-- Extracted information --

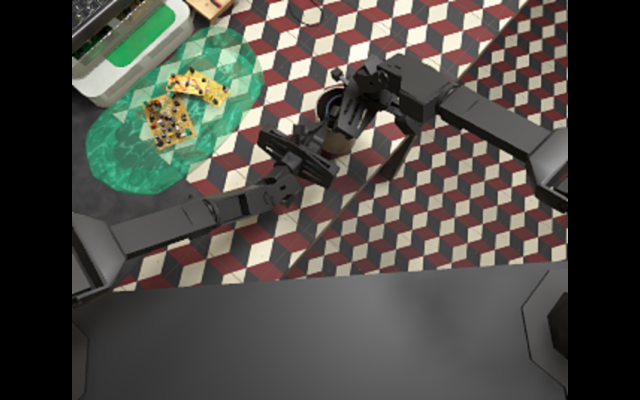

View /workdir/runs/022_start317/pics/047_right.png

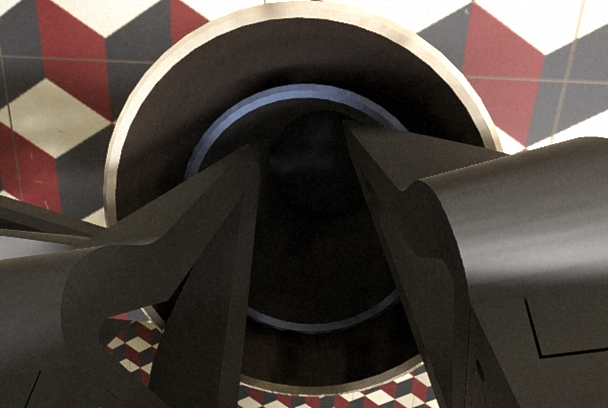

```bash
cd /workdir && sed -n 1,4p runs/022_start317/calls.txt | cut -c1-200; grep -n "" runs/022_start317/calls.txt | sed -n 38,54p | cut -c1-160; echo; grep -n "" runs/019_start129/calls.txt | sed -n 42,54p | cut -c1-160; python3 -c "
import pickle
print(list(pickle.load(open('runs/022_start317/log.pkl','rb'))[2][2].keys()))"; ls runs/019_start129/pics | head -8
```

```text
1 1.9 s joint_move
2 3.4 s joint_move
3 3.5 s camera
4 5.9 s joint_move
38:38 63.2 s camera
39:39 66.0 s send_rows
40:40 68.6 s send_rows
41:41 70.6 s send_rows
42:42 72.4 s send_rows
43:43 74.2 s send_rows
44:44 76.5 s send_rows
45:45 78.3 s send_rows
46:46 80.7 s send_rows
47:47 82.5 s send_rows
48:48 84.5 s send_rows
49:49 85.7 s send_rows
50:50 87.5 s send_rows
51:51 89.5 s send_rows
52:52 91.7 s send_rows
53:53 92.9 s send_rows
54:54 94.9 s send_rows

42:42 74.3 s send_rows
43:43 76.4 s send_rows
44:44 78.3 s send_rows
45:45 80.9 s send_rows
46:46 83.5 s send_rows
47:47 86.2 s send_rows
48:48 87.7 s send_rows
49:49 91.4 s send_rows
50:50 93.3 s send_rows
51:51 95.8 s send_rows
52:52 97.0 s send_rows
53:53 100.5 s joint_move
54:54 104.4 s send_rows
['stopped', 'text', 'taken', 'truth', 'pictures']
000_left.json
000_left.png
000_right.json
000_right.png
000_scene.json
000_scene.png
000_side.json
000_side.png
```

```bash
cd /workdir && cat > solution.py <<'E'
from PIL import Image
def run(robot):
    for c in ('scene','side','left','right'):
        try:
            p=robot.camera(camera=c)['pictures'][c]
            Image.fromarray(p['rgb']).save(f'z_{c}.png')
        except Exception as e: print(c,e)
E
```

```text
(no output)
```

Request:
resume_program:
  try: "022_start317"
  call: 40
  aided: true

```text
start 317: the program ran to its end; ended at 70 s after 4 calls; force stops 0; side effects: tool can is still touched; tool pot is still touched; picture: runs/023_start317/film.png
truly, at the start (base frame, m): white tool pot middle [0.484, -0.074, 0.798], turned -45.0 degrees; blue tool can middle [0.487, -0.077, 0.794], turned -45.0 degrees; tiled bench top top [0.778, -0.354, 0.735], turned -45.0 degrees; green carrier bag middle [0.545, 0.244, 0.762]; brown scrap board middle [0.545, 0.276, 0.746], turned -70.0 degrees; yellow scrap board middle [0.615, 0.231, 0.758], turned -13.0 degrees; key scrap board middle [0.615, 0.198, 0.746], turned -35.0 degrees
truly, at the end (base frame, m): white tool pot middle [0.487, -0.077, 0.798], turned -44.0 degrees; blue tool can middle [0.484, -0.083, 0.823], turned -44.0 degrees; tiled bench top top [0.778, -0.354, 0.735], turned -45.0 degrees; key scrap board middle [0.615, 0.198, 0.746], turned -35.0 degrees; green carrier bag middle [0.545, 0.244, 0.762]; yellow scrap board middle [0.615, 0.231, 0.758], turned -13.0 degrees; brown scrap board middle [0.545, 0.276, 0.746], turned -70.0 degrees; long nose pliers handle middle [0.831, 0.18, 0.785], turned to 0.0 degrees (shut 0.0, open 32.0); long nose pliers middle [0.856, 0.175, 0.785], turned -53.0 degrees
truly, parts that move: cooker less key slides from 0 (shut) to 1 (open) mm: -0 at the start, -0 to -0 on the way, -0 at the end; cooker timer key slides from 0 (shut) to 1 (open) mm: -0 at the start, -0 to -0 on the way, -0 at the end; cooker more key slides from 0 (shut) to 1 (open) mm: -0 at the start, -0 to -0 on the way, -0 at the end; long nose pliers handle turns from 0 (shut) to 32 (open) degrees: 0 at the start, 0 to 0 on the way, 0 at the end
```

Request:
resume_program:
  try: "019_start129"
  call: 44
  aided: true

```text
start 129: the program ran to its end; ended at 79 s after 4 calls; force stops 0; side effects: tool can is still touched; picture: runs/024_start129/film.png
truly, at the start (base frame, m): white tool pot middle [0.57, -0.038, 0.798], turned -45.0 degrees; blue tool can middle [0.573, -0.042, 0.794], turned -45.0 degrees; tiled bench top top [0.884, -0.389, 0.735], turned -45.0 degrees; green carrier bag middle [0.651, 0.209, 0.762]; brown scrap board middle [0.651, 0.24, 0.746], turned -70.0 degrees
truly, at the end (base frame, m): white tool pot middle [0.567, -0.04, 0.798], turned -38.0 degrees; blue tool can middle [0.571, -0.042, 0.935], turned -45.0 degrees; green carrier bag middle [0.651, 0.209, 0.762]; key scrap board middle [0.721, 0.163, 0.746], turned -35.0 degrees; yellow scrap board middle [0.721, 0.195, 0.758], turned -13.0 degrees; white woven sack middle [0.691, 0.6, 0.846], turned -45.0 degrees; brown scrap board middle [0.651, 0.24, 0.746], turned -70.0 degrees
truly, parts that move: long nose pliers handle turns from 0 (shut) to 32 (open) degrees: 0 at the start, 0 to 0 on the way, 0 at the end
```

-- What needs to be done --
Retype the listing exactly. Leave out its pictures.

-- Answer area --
View /workdir/runs/022_start317/pics/047_right.png


```bash
cd /workdir && sed -n 1,4p runs/022_start317/calls.txt | cut -c1-200; grep -n "" runs/022_start317/calls.txt | sed -n 38,54p | cut -c1-160; echo; grep -n "" runs/019_start129/calls.txt | sed -n 42,54p | cut -c1-160; python3 -c "
import pickle
print(list(pickle.load(open('runs/022_start317/log.pkl','rb'))[2][2].keys()))"; ls runs/019_start129/pics | head -8
```

```text
1 1.9 s joint_move
2 3.4 s joint_move
3 3.5 s camera
4 5.9 s joint_move
38:38 63.2 s camera
39:39 66.0 s send_rows
40:40 68.6 s send_rows
41:41 70.6 s send_rows
42:42 72.4 s send_rows
43:43 74.2 s send_rows
44:44 76.5 s send_rows
45:45 78.3 s send_rows
46:46 80.7 s send_rows
47:47 82.5 s send_rows
48:48 84.5 s send_rows
49:49 85.7 s send_rows
50:50 87.5 s send_rows
51:51 89.5 s send_rows
52:52 91.7 s send_rows
53:53 92.9 s send_rows
54:54 94.9 s send_rows

42:42 74.3 s send_rows
43:43 76.4 s send_rows
44:44 78.3 s send_rows
45:45 80.9 s send_rows
46:46 83.5 s send_rows
47:47 86.2 s send_rows
48:48 87.7 s send_rows
49:49 91.4 s send_rows
50:50 93.3 s send_rows
51:51 95.8 s send_rows
52:52 97.0 s send_rows
53:53 100.5 s joint_move
54:54 104.4 s send_rows
['stopped', 'text', 'taken', 'truth', 'pictures']
000_left.json
000_left.png
000_right.json
000_right.png
000_scene.json
000_scene.png
000_side.json
000_side.png
```

```bash
cd /workdir && cat > solution.py <<'E'
from PIL import Image
def run(robot):
    for c in ('scene','side','left','right'):
        try:
            p=robot.camera(camera=c)['pictures'][c]
            Image.fromarray(p['rgb']).save(f'z_{c}.png')
        except Exception as e: print(c,e)
E
```

```text
(no output)
```

Request:
resume_program:
  try: "022_start317"
  call: 40
  aided: true

```text
start 317: the program ran to its end; ended at 70 s after 4 calls; force stops 0; side effects: tool can is still touched; tool pot is still touched; picture: runs/023_start317/film.png
truly, at the start (base frame, m): white tool pot middle [0.484, -0.074, 0.798], turned -45.0 degrees; blue tool can middle [0.487, -0.077, 0.794], turned -45.0 degrees; tiled bench top top [0.778, -0.354, 0.735], turned -45.0 degrees; green carrier bag middle [0.545, 0.244, 0.762]; brown scrap board middle [0.545, 0.276, 0.746], turned -70.0 degrees; yellow scrap board middle [0.615, 0.231, 0.758], turned -13.0 degrees; key scrap board middle [0.615, 0.198, 0.746], turned -35.0 degrees
truly, at the end (base frame, m): white tool pot middle [0.487, -0.077, 0.798], turned -44.0 degrees; blue tool can middle [0.484, -0.083, 0.823], turned -44.0 degrees; tiled bench top top [0.778, -0.354, 0.735], turned -45.0 degrees; key scrap board middle [0.615, 0.198, 0.746], turned -35.0 degrees; green carrier bag middle [0.545, 0.244, 0.762]; yellow scrap board middle [0.615, 0.231, 0.758], turned -13.0 degrees; brown scrap board middle [0.545, 0.276, 0.746], turned -70.0 degrees; long nose pliers handle middle [0.831, 0.18, 0.785], turned to 0.0 degrees (shut 0.0, open 32.0); long nose pliers middle [0.856, 0.175, 0.785], turned -53.0 degrees
truly, parts that move: cooker less key slides from 0 (shut) to 1 (open) mm: -0 at the start, -0 to -0 on the way, -0 at the end; cooker timer key slides from 0 (shut) to 1 (open) mm: -0 at the start, -0 to -0 on the way, -0 at the end; cooker more key slides from 0 (shut) to 1 (open) mm: -0 at the start, -0 to -0 on the way, -0 at the end; long nose pliers handle turns from 0 (shut) to 32 (open) degrees: 0 at the start, 0 to 0 on the way, 0 at the end
```

Request:
resume_program:
  try: "019_start129"
  call: 44
  aided: true

```text
start 129: the program ran to its end; ended at 79 s after 4 calls; force stops 0; side effects: tool can is still touched; picture: runs/024_start129/film.png
truly, at the start (base frame, m): white tool pot middle [0.57, -0.038, 0.798], turned -45.0 degrees; blue tool can middle [0.573, -0.042, 0.794], turned -45.0 degrees; tiled bench top top [0.884, -0.389, 0.735], turned -45.0 degrees; green carrier bag middle [0.651, 0.209, 0.762]; brown scrap board middle [0.651, 0.24, 0.746], turned -70.0 degrees
truly, at the end (base frame, m): white tool pot middle [0.567, -0.04, 0.798], turned -38.0 degrees; blue tool can middle [0.571, -0.042, 0.935], turned -45.0 degrees; green carrier bag middle [0.651, 0.209, 0.762]; key scrap board middle [0.721, 0.163, 0.746], turned -35.0 degrees; yellow scrap board middle [0.721, 0.195, 0.758], turned -13.0 degrees; white woven sack middle [0.691, 0.6, 0.846], turned -45.0 degrees; brown scrap board middle [0.651, 0.24, 0.746], turned -70.0 degrees
truly, parts that move: long nose pliers handle turns from 0 (shut) to 32 (open) degrees: 0 at the start, 0 to 0 on the way, 0 at the end
```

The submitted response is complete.